A compelling podcast series investigating the gruesome murder of a man in County Offaly that mystified detectives is available on all podcast platforms.
The Irish History Podcast launched the first episode of its six-part series - "The Road to Oldcroghan" - in Oct 2020. The series examines the case of a brutal and infamous murder that began in Croghan, Offaly, in May 2003 when a mutilated male body was found in a peat bog.
The male victim had been badly tortured; the body was found decapitated and disemboweled with stab wounds to the chest and both nipples sliced through.
The murder was, in fact, a ritual killing and attracted a great level of interest over the next 18 months. Gardaí, journalists, and former state pathologist Marie Cassidy all flocked to the area to investigate the gruesome killing.
As it transpired, the murder was not recent. In fact, the murder didn't even take place in the last thousand years. Instead, the man was estimated to have died around 375BC, placing the death during Ireland's Iron Age.

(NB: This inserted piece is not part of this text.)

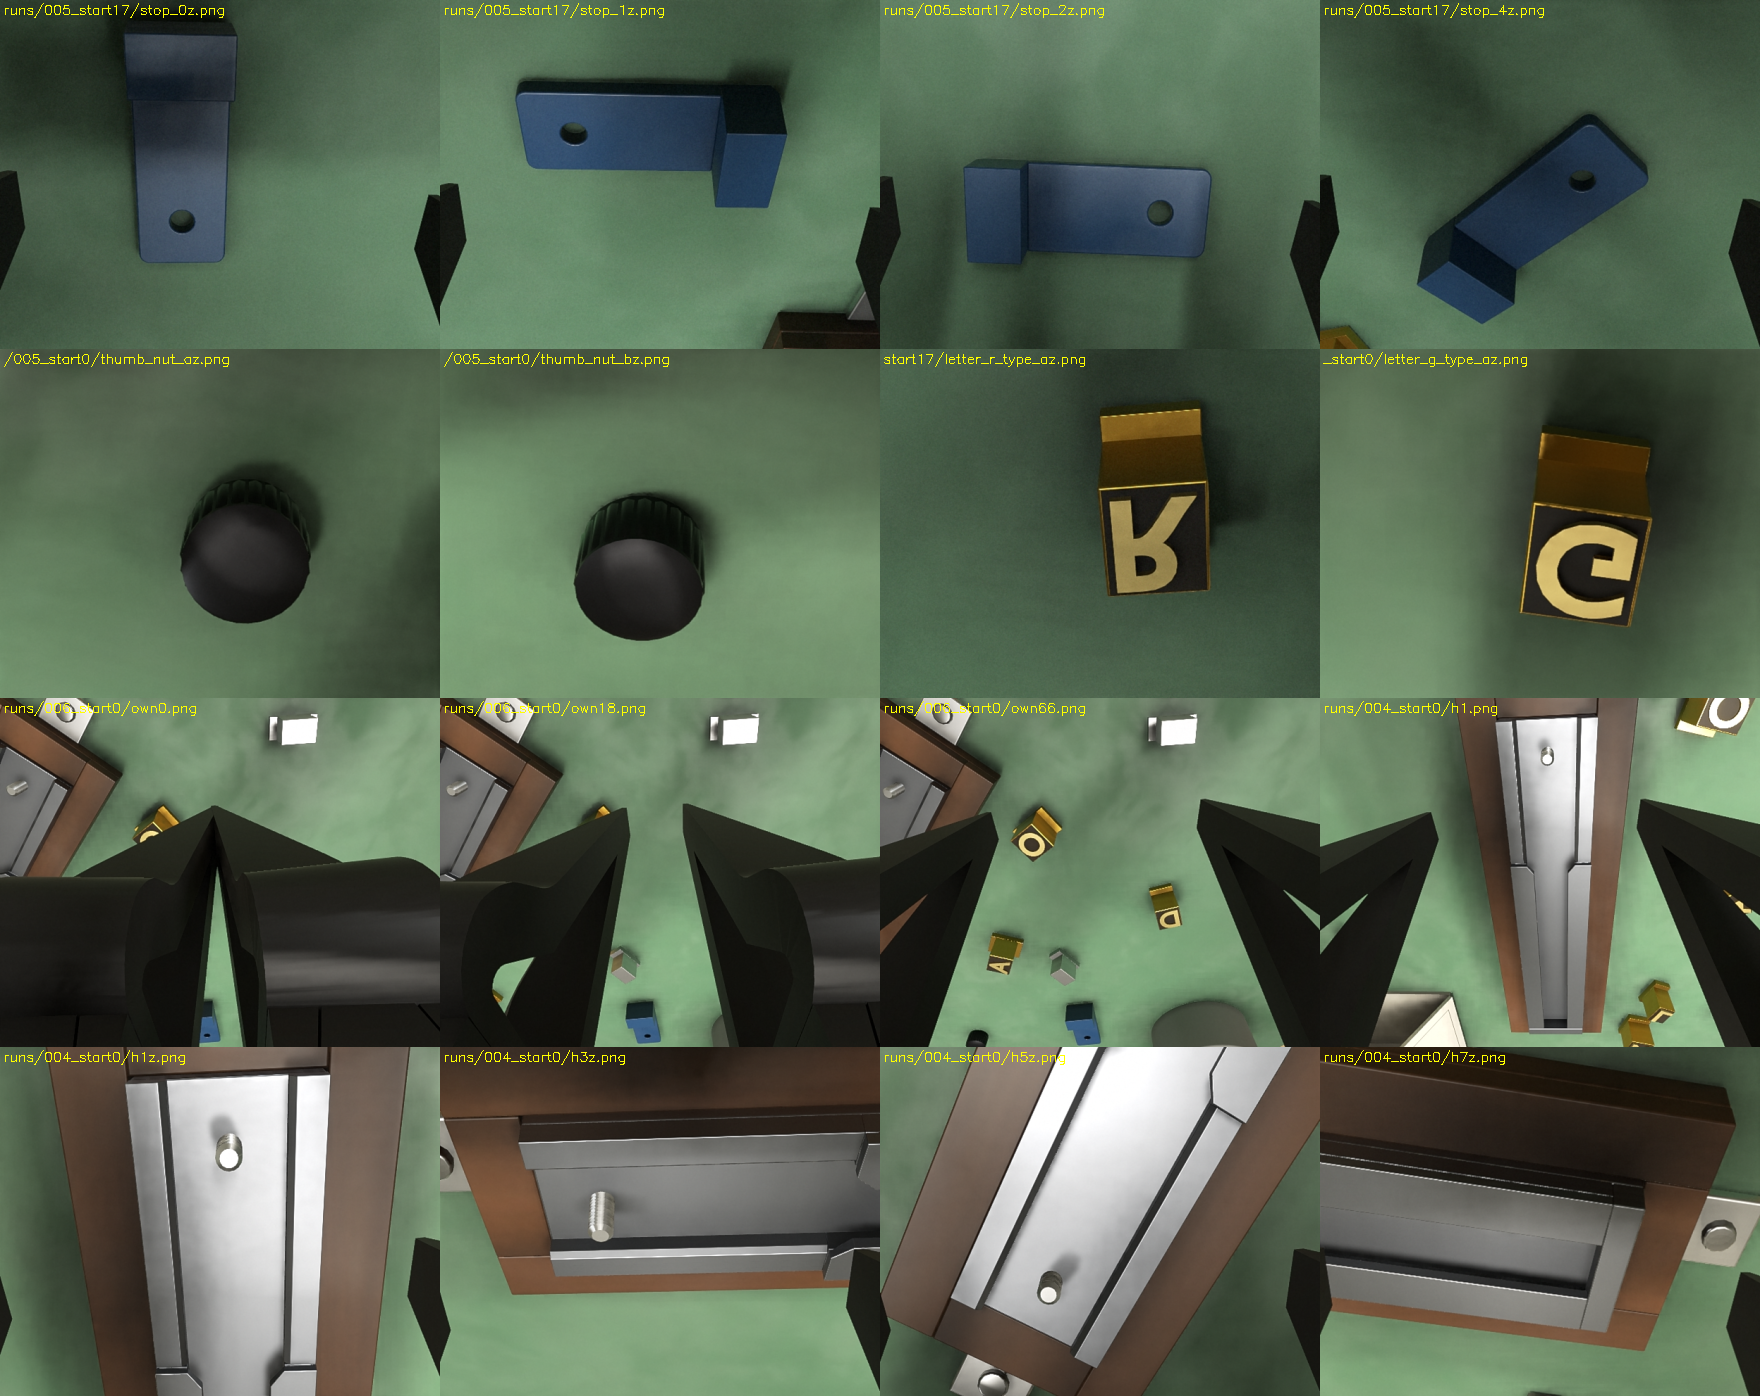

The news piqued public interest and made the case even more intriguing and the Irish History Podcast's new series attempts to delve deeper into the compelling story.
In the first episode of the series, host Fin Dwyer interviews Kevin Barry, a peat worker who found the body back in 2003 while digging drainage ditches at Clonearl Bog. Barry made the shocking discovery when he saw an arm protruding from the bucket of his digger.
Dwyer also speaks with Marie Cassidy, the former state pathologist who investigated the murder, in addition to local and international crime experts in the later episodes of the gripping podcast.
"This was unquestionably one of the strangest murders not only in Offaly’s history but Irish history," Dwyer said. "I was absorbed not only by the investigation into the victim but also how his story also relates to the challenges that lie ahead for Co Offaly as the country transitions away from peat extraction."
Damien Lawlor, an Offaly historian and expert in the Croghan case, said that the Offaly village is steeped in neolithic history.
"No one expected to hear that a body was dug out of a bog in Croghan!" Lawlor said. "Croghan has a rich history. There is a passage tomb on top of the hill. There are also a large number of prehistoric sites spanning the Neolithic, Bronze Age, and Iron Age spread across the bogs that surround the hill.
"In addition, there are the remnants of the castle of Offaly’s chieftains, the O’Connor’s, with the remains of a medieval village nearby."